NetNN: Neural Intrusion Detection System in Programmable Networks
Kamran Razavi, Shayan Davari Fard, George Karlos, Vinod Nigade, Max Mühlhäuser, Lin Wang
TL;DR
NetNN tackles the latency bottleneck of DNN-based intrusion detection by moving inference entirely into the network data plane using programmable switches. It partitions a DNN across switches, processes raw packet data (the first $68$ bytes) plus inter-arrival times, and uses packets to carry intermediate activations between switches, eliminating feature engineering. The authors present a P4 prototype with components Mapper, Neural Network Executor, and Packet Generator, and show that packet- and flow-level detection accuracy reach 83% and 99%, respectively, on a covert-channel dataset. This data-plane approach enables real-time intrusion detection at line rate and demonstrates a scalable path toward in-network ML with practical security benefits.
Abstract
The rise of deep learning has led to various successful attempts to apply deep neural networks (DNNs) for important networking tasks such as intrusion detection.

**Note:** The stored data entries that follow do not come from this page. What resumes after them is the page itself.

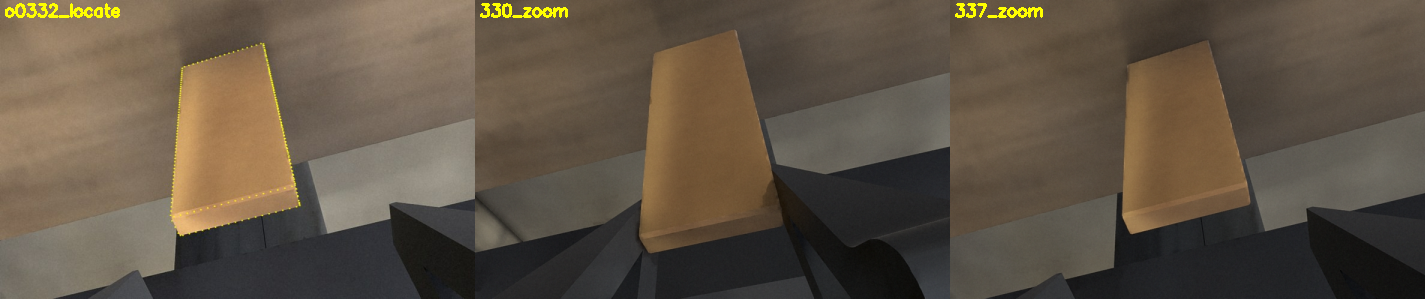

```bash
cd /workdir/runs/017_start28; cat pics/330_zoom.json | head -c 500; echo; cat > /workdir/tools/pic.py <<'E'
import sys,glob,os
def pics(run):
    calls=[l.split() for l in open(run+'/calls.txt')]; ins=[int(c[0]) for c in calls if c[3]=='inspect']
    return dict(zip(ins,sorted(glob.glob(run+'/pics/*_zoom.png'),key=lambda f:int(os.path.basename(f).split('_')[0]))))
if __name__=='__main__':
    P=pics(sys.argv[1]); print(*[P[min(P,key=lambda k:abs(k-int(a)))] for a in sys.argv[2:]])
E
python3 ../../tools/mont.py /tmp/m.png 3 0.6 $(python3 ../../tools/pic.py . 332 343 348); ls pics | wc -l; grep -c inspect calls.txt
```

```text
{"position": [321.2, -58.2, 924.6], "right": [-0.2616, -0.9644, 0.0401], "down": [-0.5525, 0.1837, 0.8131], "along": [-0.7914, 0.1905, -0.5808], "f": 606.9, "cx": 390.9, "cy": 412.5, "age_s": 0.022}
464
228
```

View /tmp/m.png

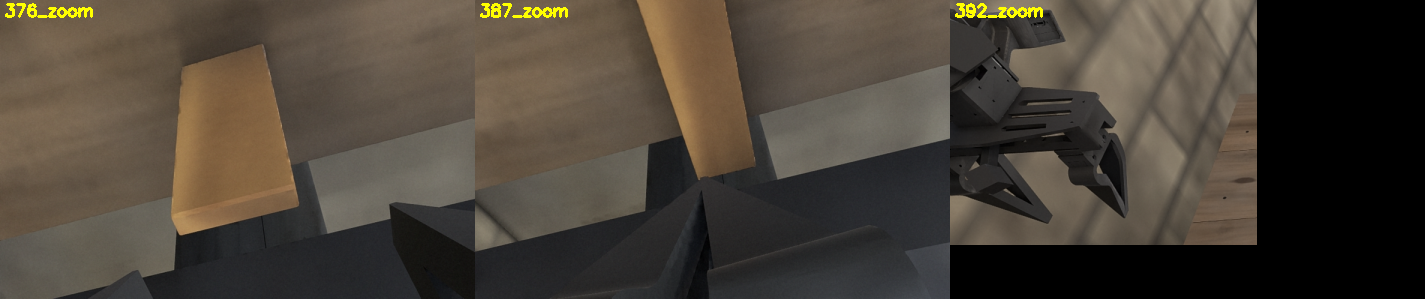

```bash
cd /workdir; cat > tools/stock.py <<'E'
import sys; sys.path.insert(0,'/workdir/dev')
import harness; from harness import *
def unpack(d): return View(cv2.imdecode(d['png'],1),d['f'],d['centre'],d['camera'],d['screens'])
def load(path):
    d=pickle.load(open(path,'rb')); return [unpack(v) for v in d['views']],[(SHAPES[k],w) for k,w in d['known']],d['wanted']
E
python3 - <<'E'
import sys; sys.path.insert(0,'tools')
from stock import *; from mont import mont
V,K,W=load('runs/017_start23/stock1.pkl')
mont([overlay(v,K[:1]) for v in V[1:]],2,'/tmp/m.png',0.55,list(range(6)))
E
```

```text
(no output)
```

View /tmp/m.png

Yet, running DNNs in the network control plane, as typically done in existing proposals, suffers from high latency that impedes the practicality of such approaches. This paper introduces NetNN, a novel DNN-based intrusion detection system that runs completely in the network data plane to achieve low latency. NetNN adopts raw packet information as input, avoiding complicated feature engineering. NetNN mimics the DNN dataflow execution by mapping DNN parts to a network of programmable switches, executing partial DNN computations on individual switches, and generating packets carrying intermediate execution results between these switches. We implement NetNN in P4 and demonstrate the feasibility of such an approach. Experimental results show that NetNN can improve the intrusion detection accuracy to 99\% while meeting the real-time requirement.